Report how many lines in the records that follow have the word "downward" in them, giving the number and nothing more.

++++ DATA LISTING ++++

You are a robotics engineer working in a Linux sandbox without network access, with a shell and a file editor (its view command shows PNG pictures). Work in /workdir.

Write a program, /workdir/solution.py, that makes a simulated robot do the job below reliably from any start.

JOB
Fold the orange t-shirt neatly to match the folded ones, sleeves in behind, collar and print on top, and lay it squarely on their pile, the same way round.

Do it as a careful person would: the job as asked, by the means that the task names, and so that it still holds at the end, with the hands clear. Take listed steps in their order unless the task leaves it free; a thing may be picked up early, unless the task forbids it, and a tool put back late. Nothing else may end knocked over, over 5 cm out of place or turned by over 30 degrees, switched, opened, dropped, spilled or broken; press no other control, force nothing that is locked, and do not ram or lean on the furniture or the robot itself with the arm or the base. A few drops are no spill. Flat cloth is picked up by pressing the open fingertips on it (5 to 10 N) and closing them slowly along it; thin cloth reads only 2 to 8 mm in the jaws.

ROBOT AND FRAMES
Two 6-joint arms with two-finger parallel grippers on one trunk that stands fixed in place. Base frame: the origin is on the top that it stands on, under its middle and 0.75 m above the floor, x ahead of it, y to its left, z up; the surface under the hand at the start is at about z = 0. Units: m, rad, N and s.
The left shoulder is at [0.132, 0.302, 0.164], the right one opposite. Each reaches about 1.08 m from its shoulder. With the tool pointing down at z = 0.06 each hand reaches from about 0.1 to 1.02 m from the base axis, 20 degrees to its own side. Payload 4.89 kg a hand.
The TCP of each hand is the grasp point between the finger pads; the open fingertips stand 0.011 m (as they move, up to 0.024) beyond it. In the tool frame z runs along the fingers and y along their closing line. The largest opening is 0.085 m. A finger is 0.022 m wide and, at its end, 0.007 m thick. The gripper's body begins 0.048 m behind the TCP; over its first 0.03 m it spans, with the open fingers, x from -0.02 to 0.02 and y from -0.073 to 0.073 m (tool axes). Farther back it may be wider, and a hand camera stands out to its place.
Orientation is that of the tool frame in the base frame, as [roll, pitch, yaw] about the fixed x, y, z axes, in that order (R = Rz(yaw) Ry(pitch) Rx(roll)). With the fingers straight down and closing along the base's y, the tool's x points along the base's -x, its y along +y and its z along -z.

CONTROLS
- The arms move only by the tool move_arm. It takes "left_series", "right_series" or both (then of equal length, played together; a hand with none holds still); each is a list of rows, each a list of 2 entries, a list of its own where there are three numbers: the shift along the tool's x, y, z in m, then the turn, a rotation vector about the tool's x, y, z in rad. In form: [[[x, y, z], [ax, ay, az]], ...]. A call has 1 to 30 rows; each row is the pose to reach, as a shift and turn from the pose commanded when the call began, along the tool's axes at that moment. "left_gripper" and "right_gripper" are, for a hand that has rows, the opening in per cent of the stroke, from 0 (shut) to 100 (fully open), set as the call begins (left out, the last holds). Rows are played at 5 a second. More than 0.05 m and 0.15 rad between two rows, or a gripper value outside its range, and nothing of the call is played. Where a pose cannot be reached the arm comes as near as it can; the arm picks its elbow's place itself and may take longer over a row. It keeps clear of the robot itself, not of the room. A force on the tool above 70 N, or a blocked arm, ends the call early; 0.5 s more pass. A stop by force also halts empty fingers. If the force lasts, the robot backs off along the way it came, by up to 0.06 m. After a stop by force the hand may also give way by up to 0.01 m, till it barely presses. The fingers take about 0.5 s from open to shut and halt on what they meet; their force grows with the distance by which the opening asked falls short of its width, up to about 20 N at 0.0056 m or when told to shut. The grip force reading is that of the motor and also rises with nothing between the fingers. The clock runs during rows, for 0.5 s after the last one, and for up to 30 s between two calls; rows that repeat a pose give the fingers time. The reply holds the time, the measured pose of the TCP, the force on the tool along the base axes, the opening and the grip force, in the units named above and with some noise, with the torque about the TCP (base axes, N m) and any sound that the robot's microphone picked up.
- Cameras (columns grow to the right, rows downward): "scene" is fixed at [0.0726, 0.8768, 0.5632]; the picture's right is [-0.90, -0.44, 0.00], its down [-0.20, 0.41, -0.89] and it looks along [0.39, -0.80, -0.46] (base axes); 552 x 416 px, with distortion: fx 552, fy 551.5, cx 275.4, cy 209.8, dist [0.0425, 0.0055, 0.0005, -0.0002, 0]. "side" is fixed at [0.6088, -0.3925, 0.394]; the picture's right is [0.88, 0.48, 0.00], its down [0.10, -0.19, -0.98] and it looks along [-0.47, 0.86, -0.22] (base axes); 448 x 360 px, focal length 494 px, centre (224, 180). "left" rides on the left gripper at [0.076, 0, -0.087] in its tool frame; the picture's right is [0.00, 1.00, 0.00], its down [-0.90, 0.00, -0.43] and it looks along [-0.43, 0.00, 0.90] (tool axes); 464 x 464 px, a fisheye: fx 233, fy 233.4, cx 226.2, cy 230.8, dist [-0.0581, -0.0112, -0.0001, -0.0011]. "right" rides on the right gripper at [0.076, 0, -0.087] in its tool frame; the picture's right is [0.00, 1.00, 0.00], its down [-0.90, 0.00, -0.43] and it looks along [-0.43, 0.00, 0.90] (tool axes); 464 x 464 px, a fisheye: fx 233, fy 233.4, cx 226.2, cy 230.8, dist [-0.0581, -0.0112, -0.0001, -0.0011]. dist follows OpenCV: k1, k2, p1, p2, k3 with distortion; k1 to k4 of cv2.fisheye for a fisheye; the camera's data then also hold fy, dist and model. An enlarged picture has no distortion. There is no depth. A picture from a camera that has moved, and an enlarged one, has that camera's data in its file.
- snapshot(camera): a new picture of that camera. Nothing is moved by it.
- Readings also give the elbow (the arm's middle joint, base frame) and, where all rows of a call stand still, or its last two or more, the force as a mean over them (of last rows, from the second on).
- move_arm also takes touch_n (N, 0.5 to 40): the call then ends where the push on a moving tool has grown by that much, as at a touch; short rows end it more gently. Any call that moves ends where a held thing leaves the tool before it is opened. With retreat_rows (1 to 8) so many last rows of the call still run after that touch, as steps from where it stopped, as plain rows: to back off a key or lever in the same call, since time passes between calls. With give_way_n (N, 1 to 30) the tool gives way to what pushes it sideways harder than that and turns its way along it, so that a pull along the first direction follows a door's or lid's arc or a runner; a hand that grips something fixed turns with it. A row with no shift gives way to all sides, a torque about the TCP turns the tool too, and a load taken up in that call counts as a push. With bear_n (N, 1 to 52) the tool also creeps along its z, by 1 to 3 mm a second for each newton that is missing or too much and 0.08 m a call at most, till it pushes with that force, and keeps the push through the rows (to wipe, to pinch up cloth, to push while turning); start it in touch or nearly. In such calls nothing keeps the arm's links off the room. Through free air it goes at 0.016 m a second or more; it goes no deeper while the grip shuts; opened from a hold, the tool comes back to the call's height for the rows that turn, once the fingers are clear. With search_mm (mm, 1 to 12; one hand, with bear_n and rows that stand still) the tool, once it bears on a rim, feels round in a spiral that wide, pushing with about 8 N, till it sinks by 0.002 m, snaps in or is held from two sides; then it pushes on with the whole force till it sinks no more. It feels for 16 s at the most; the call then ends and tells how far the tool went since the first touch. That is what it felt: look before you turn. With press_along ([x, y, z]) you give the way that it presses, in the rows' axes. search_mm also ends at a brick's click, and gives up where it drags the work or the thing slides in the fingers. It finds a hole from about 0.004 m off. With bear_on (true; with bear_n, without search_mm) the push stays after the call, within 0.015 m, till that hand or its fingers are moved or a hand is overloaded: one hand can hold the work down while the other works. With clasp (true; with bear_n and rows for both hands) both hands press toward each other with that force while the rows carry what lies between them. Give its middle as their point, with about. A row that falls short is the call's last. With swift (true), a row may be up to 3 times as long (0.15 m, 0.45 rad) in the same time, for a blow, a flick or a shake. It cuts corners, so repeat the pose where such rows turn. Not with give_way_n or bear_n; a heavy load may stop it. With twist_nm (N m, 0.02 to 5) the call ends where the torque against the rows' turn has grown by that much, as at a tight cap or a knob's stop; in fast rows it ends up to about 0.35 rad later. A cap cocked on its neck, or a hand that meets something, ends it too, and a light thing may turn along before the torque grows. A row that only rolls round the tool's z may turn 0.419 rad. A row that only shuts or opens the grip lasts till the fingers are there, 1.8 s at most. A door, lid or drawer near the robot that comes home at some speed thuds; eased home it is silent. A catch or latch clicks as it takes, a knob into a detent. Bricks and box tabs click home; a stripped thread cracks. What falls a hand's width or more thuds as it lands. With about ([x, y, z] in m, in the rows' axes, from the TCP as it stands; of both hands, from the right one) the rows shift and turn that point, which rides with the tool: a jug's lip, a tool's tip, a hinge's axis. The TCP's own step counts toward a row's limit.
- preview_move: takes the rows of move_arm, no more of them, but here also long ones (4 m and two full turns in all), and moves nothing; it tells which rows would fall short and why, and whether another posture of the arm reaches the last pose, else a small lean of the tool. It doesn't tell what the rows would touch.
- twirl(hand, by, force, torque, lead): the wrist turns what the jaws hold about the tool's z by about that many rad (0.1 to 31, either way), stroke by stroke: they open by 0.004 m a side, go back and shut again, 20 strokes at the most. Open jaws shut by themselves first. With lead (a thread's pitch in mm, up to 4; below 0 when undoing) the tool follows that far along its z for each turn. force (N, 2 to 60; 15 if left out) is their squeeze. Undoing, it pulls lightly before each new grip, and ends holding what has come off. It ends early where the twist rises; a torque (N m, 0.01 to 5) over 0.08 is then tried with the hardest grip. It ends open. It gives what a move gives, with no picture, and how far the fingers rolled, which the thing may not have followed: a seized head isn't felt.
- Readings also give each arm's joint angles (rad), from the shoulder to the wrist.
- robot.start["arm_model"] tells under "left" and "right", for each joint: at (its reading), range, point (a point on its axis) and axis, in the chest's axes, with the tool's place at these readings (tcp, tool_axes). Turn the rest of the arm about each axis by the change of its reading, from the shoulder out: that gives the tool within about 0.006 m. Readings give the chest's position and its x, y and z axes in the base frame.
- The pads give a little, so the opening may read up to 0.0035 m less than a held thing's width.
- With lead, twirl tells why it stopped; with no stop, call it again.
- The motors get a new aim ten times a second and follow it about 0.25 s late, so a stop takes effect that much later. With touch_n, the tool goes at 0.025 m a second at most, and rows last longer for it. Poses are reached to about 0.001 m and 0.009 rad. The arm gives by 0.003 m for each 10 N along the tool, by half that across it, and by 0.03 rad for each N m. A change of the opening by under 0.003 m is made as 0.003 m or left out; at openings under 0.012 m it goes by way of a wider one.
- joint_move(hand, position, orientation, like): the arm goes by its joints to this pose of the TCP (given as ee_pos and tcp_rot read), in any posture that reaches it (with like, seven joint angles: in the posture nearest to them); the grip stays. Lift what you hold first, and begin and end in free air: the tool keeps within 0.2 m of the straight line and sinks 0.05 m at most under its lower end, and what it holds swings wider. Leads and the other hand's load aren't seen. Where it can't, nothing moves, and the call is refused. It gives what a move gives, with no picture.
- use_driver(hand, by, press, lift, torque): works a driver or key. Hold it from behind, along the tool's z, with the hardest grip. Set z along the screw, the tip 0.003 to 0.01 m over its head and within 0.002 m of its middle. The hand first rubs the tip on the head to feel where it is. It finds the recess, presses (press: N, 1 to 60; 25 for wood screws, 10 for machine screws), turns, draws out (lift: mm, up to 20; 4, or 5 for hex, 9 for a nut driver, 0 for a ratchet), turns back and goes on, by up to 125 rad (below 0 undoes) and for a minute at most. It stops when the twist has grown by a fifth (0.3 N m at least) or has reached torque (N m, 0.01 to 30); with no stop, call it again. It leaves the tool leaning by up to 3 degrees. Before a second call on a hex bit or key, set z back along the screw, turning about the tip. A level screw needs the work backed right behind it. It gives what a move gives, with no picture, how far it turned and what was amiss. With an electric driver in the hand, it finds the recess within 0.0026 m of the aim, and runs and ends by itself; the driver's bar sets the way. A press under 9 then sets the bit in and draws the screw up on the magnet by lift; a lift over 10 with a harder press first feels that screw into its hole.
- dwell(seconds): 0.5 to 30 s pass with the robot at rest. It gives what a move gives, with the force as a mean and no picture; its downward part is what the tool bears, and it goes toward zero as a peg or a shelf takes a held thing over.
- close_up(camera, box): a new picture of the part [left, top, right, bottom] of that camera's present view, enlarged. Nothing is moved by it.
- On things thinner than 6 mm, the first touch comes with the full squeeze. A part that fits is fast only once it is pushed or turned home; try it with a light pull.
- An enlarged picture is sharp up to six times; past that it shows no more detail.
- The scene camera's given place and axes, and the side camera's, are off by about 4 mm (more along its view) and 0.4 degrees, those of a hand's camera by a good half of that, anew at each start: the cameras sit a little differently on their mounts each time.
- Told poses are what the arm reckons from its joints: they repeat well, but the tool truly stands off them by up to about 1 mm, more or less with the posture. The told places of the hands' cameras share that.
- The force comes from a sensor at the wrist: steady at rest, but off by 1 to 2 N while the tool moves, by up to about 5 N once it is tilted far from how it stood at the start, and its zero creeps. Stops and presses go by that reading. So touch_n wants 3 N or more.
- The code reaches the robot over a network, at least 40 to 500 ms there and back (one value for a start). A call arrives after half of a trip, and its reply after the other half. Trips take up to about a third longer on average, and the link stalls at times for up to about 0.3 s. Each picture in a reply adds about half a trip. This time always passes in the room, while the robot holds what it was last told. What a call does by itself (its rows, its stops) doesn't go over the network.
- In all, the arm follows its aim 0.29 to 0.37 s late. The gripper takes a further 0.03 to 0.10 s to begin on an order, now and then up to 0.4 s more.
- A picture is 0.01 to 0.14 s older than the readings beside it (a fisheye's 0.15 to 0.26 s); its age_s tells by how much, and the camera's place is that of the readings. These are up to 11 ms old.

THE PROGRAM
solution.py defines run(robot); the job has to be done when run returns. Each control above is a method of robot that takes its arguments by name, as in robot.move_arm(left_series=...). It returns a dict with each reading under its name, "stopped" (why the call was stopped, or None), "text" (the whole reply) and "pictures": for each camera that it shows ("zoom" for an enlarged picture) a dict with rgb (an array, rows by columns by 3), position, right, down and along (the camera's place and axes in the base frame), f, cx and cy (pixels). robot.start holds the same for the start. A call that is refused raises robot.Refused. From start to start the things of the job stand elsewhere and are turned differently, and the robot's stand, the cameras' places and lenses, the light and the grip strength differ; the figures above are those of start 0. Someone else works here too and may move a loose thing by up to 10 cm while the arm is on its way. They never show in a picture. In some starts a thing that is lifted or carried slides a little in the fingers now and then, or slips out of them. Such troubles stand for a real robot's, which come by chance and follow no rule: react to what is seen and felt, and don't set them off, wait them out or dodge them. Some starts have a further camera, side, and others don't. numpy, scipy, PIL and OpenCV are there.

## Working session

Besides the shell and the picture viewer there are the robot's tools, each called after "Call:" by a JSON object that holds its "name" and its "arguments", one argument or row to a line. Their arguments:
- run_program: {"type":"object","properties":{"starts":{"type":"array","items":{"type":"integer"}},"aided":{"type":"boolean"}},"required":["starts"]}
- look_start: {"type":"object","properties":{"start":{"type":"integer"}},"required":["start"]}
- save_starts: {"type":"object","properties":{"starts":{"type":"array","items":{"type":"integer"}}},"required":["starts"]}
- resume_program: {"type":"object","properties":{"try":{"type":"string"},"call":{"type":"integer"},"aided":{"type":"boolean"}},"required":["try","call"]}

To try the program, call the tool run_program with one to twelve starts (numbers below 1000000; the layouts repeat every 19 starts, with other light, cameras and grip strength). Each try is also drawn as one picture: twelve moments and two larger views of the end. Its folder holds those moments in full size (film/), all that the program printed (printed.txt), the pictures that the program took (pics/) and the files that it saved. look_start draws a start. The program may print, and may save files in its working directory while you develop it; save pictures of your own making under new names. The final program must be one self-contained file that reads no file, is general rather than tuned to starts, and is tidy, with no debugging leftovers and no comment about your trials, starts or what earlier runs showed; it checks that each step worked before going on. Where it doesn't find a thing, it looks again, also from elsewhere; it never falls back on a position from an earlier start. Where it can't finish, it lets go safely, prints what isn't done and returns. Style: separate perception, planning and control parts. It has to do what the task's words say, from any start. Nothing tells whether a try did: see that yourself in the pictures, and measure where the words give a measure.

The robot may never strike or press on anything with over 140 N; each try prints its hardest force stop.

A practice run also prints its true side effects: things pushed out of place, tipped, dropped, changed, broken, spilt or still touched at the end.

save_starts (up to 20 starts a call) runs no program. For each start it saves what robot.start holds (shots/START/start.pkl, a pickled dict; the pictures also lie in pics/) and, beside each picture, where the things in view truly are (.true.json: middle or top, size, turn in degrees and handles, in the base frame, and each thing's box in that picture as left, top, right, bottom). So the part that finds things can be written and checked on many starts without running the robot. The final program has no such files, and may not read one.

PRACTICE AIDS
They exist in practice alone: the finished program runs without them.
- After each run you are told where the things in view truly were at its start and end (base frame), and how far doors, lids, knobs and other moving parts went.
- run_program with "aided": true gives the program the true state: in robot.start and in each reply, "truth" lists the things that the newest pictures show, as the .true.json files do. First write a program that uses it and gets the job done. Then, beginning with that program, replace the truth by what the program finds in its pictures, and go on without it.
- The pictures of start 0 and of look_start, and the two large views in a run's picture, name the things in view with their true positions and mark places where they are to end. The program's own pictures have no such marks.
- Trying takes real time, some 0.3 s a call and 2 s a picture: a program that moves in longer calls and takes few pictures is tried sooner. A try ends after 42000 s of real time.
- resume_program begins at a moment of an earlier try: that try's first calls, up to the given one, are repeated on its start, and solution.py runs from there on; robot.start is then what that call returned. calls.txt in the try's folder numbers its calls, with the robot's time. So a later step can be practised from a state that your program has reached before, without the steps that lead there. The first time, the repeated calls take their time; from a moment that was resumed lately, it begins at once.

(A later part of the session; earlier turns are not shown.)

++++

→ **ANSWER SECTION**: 2